After three years of touring, Mike was stationed at Treasure Island in the Bay area where Stan Kenton’s first trumpet player heard him in a concert in April of 1970. Mike was invited to audition and accepted Stan’s invitation to become a member of the legendary Kenton band. Mike calls Kenton “the best of all leaders” and, because he was older, he was like a father to the members of the band.
For the next two and a half years, Mike was lead trumpet and road manager for the band, but the hectic pace took its toll, and he left in 1972 to concentrate on giving high school and college clinics interspersed with tours with the likes of Pee Wee Hunt and the Glenn Miller and Jimmy Dorsey orchestras.

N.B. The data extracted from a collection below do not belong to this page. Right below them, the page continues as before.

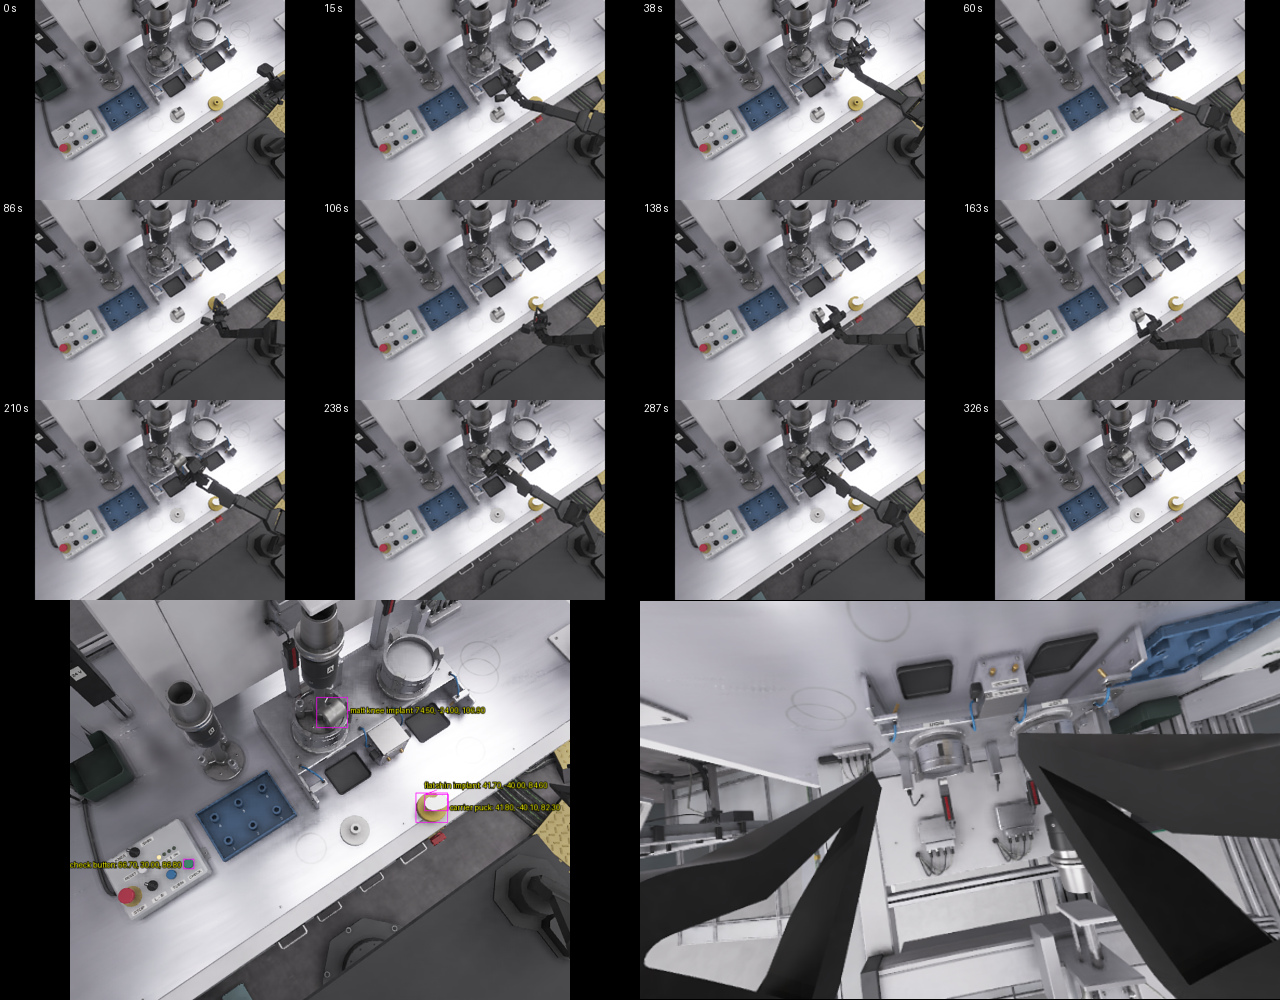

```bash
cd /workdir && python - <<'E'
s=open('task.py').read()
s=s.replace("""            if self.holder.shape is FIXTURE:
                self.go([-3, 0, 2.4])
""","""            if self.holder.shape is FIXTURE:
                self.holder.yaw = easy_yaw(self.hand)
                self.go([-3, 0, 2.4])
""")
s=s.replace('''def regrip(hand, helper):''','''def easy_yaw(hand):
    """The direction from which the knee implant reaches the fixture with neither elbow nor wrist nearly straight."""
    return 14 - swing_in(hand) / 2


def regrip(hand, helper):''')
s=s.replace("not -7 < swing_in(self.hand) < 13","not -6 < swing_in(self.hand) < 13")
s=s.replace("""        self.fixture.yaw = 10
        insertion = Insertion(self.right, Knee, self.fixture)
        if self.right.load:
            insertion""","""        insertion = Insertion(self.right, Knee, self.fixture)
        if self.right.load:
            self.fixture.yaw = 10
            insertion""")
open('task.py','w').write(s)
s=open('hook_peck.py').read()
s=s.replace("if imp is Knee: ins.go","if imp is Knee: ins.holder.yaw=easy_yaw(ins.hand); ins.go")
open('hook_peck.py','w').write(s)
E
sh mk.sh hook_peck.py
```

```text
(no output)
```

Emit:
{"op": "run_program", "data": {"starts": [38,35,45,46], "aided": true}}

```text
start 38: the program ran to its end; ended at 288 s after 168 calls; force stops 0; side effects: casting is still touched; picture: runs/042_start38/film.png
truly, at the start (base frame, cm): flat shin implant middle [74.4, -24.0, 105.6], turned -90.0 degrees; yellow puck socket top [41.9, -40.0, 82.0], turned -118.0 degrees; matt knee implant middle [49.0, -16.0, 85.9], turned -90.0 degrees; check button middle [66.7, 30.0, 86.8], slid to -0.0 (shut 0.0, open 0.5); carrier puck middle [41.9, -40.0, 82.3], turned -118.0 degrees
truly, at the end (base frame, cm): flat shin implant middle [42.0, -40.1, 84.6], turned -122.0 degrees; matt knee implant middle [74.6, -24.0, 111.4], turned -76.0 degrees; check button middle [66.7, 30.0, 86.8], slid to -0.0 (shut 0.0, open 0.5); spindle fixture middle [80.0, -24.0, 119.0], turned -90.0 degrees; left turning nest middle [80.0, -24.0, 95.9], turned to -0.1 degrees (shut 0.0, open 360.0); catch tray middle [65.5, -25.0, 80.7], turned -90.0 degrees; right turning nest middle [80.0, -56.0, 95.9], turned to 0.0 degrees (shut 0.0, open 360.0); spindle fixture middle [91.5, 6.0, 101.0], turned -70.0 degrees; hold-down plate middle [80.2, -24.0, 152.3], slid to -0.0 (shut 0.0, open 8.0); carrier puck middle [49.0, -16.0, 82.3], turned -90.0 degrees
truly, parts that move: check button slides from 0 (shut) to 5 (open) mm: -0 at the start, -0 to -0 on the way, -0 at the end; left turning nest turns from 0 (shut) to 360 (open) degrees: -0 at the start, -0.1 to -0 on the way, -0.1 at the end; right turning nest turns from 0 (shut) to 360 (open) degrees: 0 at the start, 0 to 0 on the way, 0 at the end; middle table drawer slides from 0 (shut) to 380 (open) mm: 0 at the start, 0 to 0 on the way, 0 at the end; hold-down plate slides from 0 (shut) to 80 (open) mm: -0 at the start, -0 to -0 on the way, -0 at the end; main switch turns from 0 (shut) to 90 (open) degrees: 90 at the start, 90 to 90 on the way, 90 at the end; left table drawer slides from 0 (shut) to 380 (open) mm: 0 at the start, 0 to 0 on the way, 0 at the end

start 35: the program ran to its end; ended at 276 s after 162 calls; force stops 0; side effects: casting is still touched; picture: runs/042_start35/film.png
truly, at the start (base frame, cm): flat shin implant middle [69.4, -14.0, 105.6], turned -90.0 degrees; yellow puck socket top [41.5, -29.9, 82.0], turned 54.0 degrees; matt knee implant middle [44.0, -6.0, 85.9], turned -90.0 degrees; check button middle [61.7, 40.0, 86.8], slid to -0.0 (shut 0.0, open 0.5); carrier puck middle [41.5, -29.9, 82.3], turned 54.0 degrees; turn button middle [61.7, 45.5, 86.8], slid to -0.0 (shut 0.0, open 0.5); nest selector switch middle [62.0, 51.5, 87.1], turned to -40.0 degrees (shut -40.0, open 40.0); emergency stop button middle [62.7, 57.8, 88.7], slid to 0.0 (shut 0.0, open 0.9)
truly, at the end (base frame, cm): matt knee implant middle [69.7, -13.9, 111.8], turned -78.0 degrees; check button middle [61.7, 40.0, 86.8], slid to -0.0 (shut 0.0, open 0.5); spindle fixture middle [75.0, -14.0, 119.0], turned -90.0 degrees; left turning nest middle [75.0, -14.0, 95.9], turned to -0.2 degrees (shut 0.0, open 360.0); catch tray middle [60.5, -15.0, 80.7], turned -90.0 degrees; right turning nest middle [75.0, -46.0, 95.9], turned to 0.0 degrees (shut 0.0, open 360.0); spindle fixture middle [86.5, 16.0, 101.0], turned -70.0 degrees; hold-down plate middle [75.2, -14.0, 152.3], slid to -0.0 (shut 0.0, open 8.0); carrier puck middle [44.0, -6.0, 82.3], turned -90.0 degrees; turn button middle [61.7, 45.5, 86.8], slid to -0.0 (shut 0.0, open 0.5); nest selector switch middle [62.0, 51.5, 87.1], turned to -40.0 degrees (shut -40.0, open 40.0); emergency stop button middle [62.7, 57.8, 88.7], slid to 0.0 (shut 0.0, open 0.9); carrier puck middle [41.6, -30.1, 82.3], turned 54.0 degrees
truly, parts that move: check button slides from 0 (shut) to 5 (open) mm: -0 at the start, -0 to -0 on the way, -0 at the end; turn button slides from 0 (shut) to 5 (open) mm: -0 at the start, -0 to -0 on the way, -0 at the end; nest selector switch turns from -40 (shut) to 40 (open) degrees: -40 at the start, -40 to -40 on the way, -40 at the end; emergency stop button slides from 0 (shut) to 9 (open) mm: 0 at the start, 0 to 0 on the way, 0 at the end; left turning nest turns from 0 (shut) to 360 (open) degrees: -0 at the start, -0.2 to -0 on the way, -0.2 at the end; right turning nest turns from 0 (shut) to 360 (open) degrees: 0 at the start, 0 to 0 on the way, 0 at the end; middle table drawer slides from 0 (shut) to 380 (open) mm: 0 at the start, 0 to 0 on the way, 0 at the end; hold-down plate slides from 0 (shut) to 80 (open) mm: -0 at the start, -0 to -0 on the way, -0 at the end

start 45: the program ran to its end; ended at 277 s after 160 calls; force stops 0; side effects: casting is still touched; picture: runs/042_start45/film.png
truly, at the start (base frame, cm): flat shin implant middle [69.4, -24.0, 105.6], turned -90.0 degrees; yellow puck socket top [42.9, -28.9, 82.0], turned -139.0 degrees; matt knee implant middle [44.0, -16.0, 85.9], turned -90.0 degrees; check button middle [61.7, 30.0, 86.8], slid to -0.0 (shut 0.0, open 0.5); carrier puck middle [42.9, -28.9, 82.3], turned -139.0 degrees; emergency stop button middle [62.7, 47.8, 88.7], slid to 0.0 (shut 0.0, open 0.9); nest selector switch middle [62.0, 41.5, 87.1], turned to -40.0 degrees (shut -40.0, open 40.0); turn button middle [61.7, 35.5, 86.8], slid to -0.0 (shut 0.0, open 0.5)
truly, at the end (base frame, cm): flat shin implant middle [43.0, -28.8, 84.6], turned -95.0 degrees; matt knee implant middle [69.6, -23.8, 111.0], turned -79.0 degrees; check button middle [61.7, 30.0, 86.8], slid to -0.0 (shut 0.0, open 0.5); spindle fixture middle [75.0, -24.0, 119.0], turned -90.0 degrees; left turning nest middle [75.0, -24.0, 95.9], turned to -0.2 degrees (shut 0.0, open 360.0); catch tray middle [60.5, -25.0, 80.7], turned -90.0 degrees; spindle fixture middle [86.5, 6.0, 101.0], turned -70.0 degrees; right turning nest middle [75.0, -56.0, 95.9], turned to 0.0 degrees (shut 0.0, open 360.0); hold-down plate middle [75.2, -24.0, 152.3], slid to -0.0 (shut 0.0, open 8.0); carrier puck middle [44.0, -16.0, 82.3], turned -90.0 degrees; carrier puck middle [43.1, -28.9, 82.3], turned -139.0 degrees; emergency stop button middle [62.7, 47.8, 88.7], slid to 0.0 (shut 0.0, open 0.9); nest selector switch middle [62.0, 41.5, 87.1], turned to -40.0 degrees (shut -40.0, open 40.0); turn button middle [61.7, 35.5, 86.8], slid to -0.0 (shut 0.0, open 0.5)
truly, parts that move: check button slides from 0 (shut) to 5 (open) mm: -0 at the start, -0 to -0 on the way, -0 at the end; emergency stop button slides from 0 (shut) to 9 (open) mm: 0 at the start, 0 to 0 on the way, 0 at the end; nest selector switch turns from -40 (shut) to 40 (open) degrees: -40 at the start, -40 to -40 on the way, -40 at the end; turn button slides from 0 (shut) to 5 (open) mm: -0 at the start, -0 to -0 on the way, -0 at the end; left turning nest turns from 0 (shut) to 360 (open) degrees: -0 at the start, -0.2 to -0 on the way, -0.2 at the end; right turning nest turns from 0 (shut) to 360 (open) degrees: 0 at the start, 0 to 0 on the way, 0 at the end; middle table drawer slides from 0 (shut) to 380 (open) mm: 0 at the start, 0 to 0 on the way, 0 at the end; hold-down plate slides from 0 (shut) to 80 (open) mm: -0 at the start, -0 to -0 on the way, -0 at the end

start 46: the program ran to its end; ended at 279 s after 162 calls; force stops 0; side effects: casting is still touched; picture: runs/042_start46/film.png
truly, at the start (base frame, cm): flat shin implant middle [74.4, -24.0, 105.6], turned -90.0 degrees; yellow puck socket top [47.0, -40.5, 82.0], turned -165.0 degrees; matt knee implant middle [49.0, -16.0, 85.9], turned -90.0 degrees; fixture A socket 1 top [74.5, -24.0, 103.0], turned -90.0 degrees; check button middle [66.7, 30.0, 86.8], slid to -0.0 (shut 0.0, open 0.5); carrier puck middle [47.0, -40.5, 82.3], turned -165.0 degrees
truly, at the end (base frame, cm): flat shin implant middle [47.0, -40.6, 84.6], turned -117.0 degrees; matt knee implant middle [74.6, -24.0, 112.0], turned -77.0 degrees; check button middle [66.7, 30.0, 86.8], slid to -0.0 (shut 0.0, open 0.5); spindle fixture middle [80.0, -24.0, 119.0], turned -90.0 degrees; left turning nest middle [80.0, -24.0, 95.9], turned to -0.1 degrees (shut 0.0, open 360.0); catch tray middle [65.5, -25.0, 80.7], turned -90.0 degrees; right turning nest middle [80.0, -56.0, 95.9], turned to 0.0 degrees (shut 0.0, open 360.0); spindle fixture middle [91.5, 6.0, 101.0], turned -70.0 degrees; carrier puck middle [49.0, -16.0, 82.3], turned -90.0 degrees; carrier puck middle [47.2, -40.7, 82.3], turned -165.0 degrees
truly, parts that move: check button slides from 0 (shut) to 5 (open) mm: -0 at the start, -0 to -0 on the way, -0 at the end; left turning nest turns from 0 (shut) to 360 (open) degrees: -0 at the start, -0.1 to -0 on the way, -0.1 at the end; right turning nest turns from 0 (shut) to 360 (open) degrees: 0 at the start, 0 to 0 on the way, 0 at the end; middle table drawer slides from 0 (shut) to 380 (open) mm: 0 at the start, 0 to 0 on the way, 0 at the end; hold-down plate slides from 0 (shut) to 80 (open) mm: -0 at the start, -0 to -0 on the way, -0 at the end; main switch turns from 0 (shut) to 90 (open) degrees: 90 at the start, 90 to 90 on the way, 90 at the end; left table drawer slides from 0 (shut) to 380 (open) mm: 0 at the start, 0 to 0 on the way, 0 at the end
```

In 1975, he was recommended to replace Connie Jones in the DUKES of Dixieland, so it was off to New Orleans for a three-year stint. In 1979, Mike was Music Director for a show at Harrah’s Tahoe and returned to California, and he’s been teaching, conducting clinics, touring, and recording ever since. He and his wife Peg now reside in Prescott, Arizona.
Mike Vax concludes, “We are not cultivating an audience to listen to the great young players.” He feels that bringing jazz musicians into schools for concerts and workshops will help bring more young musicians and audiences into the fold. “I’m going to keep doing clinics as long as I’m able to climb on an airplane. I love working with kids and hope I can make a difference. The music can’t die.”